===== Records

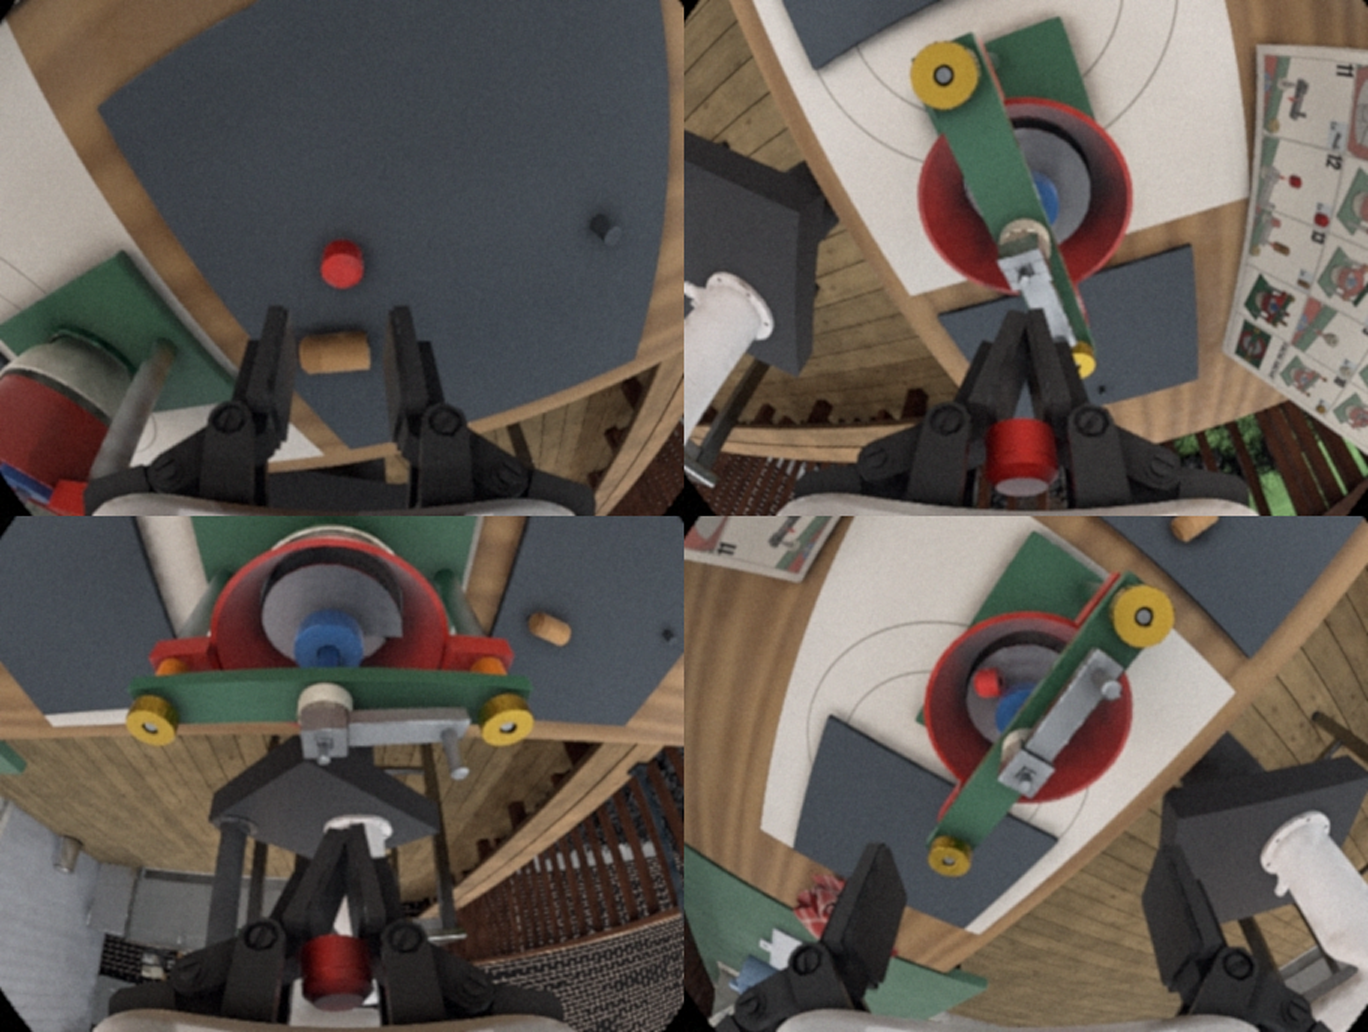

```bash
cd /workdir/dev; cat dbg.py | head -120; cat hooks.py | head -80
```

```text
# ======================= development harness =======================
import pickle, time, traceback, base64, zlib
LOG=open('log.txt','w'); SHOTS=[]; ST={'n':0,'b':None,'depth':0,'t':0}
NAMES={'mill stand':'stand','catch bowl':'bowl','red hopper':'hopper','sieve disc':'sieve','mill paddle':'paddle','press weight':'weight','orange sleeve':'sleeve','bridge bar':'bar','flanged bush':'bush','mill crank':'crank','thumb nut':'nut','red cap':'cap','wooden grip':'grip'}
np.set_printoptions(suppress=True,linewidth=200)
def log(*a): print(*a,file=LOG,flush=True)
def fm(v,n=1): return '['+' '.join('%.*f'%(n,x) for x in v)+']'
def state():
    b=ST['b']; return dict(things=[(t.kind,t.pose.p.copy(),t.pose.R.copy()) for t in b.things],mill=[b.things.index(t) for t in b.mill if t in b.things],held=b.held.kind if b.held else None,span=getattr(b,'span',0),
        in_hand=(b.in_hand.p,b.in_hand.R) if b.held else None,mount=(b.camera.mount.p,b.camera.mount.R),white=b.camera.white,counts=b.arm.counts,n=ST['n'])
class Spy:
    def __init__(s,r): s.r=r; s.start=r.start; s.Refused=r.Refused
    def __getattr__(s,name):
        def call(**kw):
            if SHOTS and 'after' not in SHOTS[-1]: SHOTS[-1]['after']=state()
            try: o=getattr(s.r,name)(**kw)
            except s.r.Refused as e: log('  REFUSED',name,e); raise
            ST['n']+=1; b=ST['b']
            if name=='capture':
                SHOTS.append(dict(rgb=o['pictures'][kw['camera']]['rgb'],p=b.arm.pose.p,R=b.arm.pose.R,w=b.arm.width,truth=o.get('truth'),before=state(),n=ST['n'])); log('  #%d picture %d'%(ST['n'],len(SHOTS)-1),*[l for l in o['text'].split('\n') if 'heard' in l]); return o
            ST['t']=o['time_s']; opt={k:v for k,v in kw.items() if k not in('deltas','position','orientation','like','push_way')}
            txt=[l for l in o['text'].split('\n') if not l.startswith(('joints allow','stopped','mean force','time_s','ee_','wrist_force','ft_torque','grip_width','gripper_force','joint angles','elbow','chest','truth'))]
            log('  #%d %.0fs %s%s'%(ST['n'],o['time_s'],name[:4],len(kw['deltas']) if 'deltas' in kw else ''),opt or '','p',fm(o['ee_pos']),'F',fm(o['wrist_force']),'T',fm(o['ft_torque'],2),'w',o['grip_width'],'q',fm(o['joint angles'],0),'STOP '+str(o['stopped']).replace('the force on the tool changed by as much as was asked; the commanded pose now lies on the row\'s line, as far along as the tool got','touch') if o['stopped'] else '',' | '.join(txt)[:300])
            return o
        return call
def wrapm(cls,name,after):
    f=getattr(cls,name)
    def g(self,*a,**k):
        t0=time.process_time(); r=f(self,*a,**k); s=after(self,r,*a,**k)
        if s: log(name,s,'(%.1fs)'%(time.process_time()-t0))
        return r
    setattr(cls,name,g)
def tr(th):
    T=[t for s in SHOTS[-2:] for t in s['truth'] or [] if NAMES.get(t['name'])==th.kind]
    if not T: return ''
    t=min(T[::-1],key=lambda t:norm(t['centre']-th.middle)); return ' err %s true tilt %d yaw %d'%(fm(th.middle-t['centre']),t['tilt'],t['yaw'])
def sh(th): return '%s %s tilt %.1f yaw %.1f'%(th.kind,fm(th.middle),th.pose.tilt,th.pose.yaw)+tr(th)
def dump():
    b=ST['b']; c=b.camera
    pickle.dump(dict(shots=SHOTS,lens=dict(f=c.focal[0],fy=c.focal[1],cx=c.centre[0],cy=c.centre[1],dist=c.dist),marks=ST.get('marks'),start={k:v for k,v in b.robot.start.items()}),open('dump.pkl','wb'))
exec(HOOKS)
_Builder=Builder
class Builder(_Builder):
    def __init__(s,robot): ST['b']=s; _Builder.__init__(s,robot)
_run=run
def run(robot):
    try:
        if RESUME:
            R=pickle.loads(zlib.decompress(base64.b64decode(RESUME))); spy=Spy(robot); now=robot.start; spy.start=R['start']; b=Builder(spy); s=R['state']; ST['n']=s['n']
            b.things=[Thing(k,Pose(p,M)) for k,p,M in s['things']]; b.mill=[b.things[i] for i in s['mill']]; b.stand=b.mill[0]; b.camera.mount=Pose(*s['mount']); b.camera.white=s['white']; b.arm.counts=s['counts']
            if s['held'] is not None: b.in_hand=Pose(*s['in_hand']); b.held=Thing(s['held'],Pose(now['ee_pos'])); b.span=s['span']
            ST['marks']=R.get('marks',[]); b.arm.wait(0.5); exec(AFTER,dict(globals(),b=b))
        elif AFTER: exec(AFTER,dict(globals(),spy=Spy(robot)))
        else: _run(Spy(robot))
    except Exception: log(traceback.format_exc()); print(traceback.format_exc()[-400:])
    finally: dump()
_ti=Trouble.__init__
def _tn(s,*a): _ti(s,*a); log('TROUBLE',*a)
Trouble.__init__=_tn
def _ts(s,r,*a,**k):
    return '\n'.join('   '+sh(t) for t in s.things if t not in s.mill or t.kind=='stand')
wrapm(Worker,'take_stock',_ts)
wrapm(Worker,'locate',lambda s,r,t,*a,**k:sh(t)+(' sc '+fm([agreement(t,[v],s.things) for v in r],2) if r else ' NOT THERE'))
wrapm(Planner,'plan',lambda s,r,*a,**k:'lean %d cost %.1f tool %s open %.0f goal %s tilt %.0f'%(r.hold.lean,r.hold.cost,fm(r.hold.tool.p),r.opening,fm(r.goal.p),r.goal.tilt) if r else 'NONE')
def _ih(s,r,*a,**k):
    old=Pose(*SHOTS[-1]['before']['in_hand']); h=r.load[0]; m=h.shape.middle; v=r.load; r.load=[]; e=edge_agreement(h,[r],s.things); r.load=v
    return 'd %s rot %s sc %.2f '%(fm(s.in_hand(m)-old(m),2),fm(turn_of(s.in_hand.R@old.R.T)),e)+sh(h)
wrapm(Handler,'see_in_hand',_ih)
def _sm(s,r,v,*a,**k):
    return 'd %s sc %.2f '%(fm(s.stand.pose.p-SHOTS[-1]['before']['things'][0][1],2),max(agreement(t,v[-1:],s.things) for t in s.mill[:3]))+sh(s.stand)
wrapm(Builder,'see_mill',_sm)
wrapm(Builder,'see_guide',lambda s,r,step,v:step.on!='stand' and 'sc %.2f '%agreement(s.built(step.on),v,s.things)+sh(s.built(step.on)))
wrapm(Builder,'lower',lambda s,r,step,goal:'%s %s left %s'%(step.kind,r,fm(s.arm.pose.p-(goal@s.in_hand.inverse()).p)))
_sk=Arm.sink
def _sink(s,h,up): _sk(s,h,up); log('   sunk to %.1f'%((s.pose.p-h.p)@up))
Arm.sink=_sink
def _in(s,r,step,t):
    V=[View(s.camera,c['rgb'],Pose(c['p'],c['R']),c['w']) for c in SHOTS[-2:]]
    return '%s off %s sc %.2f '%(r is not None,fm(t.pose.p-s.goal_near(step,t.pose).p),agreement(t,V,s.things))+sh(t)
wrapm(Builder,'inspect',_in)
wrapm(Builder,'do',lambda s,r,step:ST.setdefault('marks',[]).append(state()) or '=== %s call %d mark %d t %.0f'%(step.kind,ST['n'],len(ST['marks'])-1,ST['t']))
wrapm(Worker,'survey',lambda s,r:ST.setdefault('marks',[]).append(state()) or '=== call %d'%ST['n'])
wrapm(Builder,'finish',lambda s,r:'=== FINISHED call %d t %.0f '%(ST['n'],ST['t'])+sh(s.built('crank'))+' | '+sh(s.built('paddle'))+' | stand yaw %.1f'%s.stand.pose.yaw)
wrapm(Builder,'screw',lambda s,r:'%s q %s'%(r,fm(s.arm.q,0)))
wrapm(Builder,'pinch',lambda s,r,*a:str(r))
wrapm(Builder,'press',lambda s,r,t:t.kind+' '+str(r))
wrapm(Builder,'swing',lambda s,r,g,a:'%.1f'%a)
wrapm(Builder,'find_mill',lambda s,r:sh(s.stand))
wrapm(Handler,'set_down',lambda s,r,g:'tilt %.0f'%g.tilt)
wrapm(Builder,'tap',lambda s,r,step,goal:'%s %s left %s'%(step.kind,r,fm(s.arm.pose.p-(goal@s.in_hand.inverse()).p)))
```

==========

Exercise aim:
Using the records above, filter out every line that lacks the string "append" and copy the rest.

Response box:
                SHOTS.append(dict(rgb=o['pictures'][kw['camera']]['rgb'],p=b.arm.pose.p,R=b.arm.pose.R,w=b.arm.width,truth=o.get('truth'),before=state(),n=ST['n'])); log('  #%d picture %d'%(ST['n'],len(SHOTS)-1),*[l for l in o['text'].split('\n') if 'heard' in l]); return o
wrapm(Builder,'do',lambda s,r,step:ST.setdefault('marks',[]).append(state()) or '=== %s call %d mark %d t %.0f'%(step.kind,ST['n'],len(ST['marks'])-1,ST['t']))
wrapm(Worker,'survey',lambda s,r:ST.setdefault('marks',[]).append(state()) or '=== call %d'%ST['n'])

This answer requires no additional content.